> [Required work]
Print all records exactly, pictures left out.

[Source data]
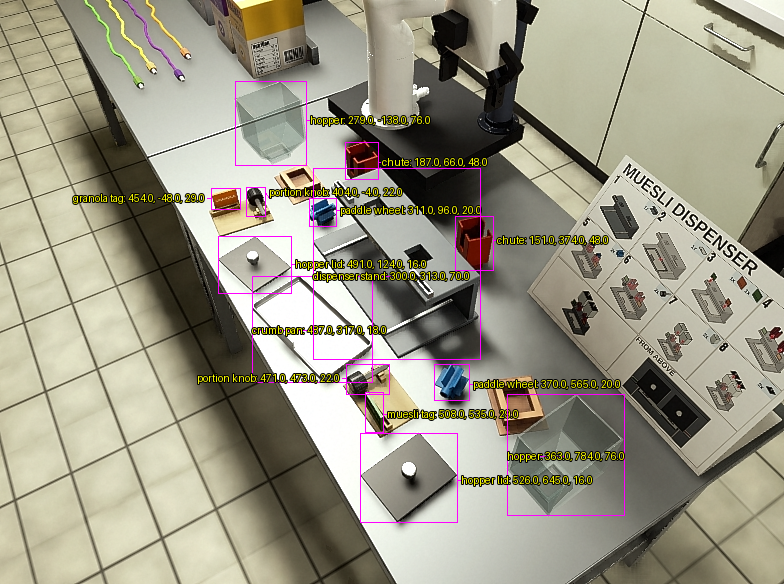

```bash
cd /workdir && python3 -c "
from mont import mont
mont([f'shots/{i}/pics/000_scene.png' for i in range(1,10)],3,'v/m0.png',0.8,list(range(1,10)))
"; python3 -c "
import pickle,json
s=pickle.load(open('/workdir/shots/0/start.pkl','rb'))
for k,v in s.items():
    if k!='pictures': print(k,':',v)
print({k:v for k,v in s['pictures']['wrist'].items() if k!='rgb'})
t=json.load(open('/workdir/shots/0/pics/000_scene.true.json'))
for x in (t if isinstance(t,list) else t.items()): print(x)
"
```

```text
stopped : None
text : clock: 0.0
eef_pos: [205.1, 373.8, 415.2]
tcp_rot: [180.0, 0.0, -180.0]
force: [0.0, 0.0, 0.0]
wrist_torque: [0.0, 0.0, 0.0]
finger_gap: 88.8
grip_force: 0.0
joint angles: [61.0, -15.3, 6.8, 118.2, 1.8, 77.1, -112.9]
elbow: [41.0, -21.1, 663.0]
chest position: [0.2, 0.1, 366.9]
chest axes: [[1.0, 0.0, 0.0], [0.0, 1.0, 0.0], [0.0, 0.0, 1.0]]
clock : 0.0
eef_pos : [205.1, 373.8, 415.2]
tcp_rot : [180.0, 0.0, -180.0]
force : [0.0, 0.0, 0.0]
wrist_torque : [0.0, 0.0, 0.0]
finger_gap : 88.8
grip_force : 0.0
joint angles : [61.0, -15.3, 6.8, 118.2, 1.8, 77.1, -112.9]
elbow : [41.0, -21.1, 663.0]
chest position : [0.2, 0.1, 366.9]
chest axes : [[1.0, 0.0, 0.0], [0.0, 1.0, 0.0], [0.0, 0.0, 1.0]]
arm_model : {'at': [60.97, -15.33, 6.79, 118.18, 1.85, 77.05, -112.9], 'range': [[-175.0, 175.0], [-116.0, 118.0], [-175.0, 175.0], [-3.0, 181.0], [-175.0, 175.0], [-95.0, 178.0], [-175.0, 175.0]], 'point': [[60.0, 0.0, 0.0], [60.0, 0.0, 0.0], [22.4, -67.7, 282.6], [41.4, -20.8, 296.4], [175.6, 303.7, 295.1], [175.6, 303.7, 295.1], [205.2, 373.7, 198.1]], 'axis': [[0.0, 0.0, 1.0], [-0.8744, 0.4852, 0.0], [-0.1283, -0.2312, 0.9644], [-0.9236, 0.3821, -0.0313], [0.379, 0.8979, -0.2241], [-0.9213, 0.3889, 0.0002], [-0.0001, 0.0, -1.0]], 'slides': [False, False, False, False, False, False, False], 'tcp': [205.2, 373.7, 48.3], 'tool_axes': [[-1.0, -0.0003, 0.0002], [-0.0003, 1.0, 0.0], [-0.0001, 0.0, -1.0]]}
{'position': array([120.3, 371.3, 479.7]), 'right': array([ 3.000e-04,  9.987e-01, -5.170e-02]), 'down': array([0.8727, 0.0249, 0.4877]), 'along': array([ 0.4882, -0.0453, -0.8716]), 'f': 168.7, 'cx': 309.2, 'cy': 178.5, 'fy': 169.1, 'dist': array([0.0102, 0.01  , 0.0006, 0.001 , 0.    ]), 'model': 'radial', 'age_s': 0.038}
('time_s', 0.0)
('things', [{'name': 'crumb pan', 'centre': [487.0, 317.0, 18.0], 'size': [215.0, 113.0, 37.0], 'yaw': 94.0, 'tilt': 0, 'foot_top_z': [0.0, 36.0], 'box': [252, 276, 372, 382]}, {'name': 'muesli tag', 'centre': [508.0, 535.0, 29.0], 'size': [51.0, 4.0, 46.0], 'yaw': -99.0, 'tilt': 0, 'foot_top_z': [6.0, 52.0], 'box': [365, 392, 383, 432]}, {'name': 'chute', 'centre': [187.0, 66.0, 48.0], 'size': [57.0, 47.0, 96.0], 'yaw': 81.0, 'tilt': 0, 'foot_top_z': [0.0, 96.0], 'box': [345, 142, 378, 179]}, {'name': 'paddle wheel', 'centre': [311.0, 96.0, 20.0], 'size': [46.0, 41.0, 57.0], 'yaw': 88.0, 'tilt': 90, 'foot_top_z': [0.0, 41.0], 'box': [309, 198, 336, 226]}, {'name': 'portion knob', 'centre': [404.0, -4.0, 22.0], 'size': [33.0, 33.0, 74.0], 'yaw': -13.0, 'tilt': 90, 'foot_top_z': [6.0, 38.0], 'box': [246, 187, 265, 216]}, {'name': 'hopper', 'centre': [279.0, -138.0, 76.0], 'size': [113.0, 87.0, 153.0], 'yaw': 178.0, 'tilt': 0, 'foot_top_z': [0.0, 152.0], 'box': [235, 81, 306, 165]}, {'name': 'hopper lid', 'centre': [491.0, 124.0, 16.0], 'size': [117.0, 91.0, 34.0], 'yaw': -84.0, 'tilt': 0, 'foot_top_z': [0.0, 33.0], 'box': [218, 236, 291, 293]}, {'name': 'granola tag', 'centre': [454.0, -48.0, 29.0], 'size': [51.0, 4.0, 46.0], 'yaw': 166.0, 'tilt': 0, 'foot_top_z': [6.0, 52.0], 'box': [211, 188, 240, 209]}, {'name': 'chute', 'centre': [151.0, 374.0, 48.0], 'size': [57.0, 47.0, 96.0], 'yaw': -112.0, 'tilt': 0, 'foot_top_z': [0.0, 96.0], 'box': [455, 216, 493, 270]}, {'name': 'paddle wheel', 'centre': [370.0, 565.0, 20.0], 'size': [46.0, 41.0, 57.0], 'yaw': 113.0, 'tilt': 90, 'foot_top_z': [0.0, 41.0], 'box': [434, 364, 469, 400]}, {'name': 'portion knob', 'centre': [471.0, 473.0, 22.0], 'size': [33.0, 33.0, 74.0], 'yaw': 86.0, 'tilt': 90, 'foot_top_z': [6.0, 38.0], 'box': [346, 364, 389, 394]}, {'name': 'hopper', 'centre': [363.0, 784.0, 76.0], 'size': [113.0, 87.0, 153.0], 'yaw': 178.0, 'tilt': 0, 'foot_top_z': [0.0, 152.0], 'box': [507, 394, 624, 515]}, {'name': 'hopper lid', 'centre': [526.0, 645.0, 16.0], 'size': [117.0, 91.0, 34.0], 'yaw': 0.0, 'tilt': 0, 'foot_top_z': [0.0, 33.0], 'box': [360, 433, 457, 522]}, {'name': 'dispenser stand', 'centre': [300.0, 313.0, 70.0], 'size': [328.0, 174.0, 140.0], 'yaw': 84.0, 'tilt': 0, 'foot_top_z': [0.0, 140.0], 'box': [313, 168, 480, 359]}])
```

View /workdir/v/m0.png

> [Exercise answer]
```bash
cd /workdir && python3 -c "
from mont import mont
mont([f'shots/{i}/pics/000_scene.png' for i in range(1,10)],3,'v/m0.png',0.8,list(range(1,10)))
"; python3 -c "
import pickle,json
s=pickle.load(open('/workdir/shots/0/start.pkl','rb'))
for k,v in s.items():
    if k!='pictures': print(k,':',v)
print({k:v for k,v in s['pictures']['wrist'].items() if k!='rgb'})
t=json.load(open('/workdir/shots/0/pics/000_scene.true.json'))
for x in (t if isinstance(t,list) else t.items()): print(x)
"
```

```text
stopped : None
text : clock: 0.0
eef_pos: [205.1, 373.8, 415.2]
tcp_rot: [180.0, 0.0, -180.0]
force: [0.0, 0.0, 0.0]
wrist_torque: [0.0, 0.0, 0.0]
finger_gap: 88.8
grip_force: 0.0
joint angles: [61.0, -15.3, 6.8, 118.2, 1.8, 77.1, -112.9]
elbow: [41.0, -21.1, 663.0]
chest position: [0.2, 0.1, 366.9]
chest axes: [[1.0, 0.0, 0.0], [0.0, 1.0, 0.0], [0.0, 0.0, 1.0]]
clock : 0.0
eef_pos : [205.1, 373.8, 415.2]
tcp_rot : [180.0, 0.0, -180.0]
force : [0.0, 0.0, 0.0]
wrist_torque : [0.0, 0.0, 0.0]
finger_gap : 88.8
grip_force : 0.0
joint angles : [61.0, -15.3, 6.8, 118.2, 1.8, 77.1, -112.9]
elbow : [41.0, -21.1, 663.0]
chest position : [0.2, 0.1, 366.9]
chest axes : [[1.0, 0.0, 0.0], [0.0, 1.0, 0.0], [0.0, 0.0, 1.0]]
arm_model : {'at': [60.97, -15.33, 6.79, 118.18, 1.85, 77.05, -112.9], 'range': [[-175.0, 175.0], [-116.0, 118.0], [-175.0, 175.0], [-3.0, 181.0], [-175.0, 175.0], [-95.0, 178.0], [-175.0, 175.0]], 'point': [[60.0, 0.0, 0.0], [60.0, 0.0, 0.0], [22.4, -67.7, 282.6], [41.4, -20.8, 296.4], [175.6, 303.7, 295.1], [175.6, 303.7, 295.1], [205.2, 373.7, 198.1]], 'axis': [[0.0, 0.0, 1.0], [-0.8744, 0.4852, 0.0], [-0.1283, -0.2312, 0.9644], [-0.9236, 0.3821, -0.0313], [0.379, 0.8979, -0.2241], [-0.9213, 0.3889, 0.0002], [-0.0001, 0.0, -1.0]], 'slides': [False, False, False, False, False, False, False], 'tcp': [205.2, 373.7, 48.3], 'tool_axes': [[-1.0, -0.0003, 0.0002], [-0.0003, 1.0, 0.0], [-0.0001, 0.0, -1.0]]}
{'position': array([120.3, 371.3, 479.7]), 'right': array([ 3.000e-04,  9.987e-01, -5.170e-02]), 'down': array([0.8727, 0.0249, 0.4877]), 'along': array([ 0.4882, -0.0453, -0.8716]), 'f': 168.7, 'cx': 309.2, 'cy': 178.5, 'fy': 169.1, 'dist': array([0.0102, 0.01  , 0.0006, 0.001 , 0.    ]), 'model': 'radial', 'age_s': 0.038}
('time_s', 0.0)
('things', [{'name': 'crumb pan', 'centre': [487.0, 317.0, 18.0], 'size': [215.0, 113.0, 37.0], 'yaw': 94.0, 'tilt': 0, 'foot_top_z': [0.0, 36.0], 'box': [252, 276, 372, 382]}, {'name': 'muesli tag', 'centre': [508.0, 535.0, 29.0], 'size': [51.0, 4.0, 46.0], 'yaw': -99.0, 'tilt': 0, 'foot_top_z': [6.0, 52.0], 'box': [365, 392, 383, 432]}, {'name': 'chute', 'centre': [187.0, 66.0, 48.0], 'size': [57.0, 47.0, 96.0], 'yaw': 81.0, 'tilt': 0, 'foot_top_z': [0.0, 96.0], 'box': [345, 142, 378, 179]}, {'name': 'paddle wheel', 'centre': [311.0, 96.0, 20.0], 'size': [46.0, 41.0, 57.0], 'yaw': 88.0, 'tilt': 90, 'foot_top_z': [0.0, 41.0], 'box': [309, 198, 336, 226]}, {'name': 'portion knob', 'centre': [404.0, -4.0, 22.0], 'size': [33.0, 33.0, 74.0], 'yaw': -13.0, 'tilt': 90, 'foot_top_z': [6.0, 38.0], 'box': [246, 187, 265, 216]}, {'name': 'hopper', 'centre': [279.0, -138.0, 76.0], 'size': [113.0, 87.0, 153.0], 'yaw': 178.0, 'tilt': 0, 'foot_top_z': [0.0, 152.0], 'box': [235, 81, 306, 165]}, {'name': 'hopper lid', 'centre': [491.0, 124.0, 16.0], 'size': [117.0, 91.0, 34.0], 'yaw': -84.0, 'tilt': 0, 'foot_top_z': [0.0, 33.0], 'box': [218, 236, 291, 293]}, {'name': 'granola tag', 'centre': [454.0, -48.0, 29.0], 'size': [51.0, 4.0, 46.0], 'yaw': 166.0, 'tilt': 0, 'foot_top_z': [6.0, 52.0], 'box': [211, 188, 240, 209]}, {'name': 'chute', 'centre': [151.0, 374.0, 48.0], 'size': [57.0, 47.0, 96.0], 'yaw': -112.0, 'tilt': 0, 'foot_top_z': [0.0, 96.0], 'box': [455, 216, 493, 270]}, {'name': 'paddle wheel', 'centre': [370.0, 565.0, 20.0], 'size': [46.0, 41.0, 57.0], 'yaw': 113.0, 'tilt': 90, 'foot_top_z': [0.0, 41.0], 'box': [434, 364, 469, 400]}, {'name': 'portion knob', 'centre': [471.0, 473.0, 22.0], 'size': [33.0, 33.0, 74.0], 'yaw': 86.0, 'tilt': 90, 'foot_top_z': [6.0, 38.0], 'box': [346, 364, 389, 394]}, {'name': 'hopper', 'centre': [363.0, 784.0, 76.0], 'size': [113.0, 87.0, 153.0], 'yaw': 178.0, 'tilt': 0, 'foot_top_z': [0.0, 152.0], 'box': [507, 394, 624, 515]}, {'name': 'hopper lid', 'centre': [526.0, 645.0, 16.0], 'size': [117.0, 91.0, 34.0], 'yaw': 0.0, 'tilt': 0, 'foot_top_z': [0.0, 33.0], 'box': [360, 433, 457, 522]}, {'name': 'dispenser stand', 'centre': [300.0, 313.0, 70.0], 'size': [328.0, 174.0, 140.0], 'yaw': 84.0, 'tilt': 0, 'foot_top_z': [0.0, 140.0], 'box': [313, 168, 480, 359]}])
```

View /workdir/v/m0.png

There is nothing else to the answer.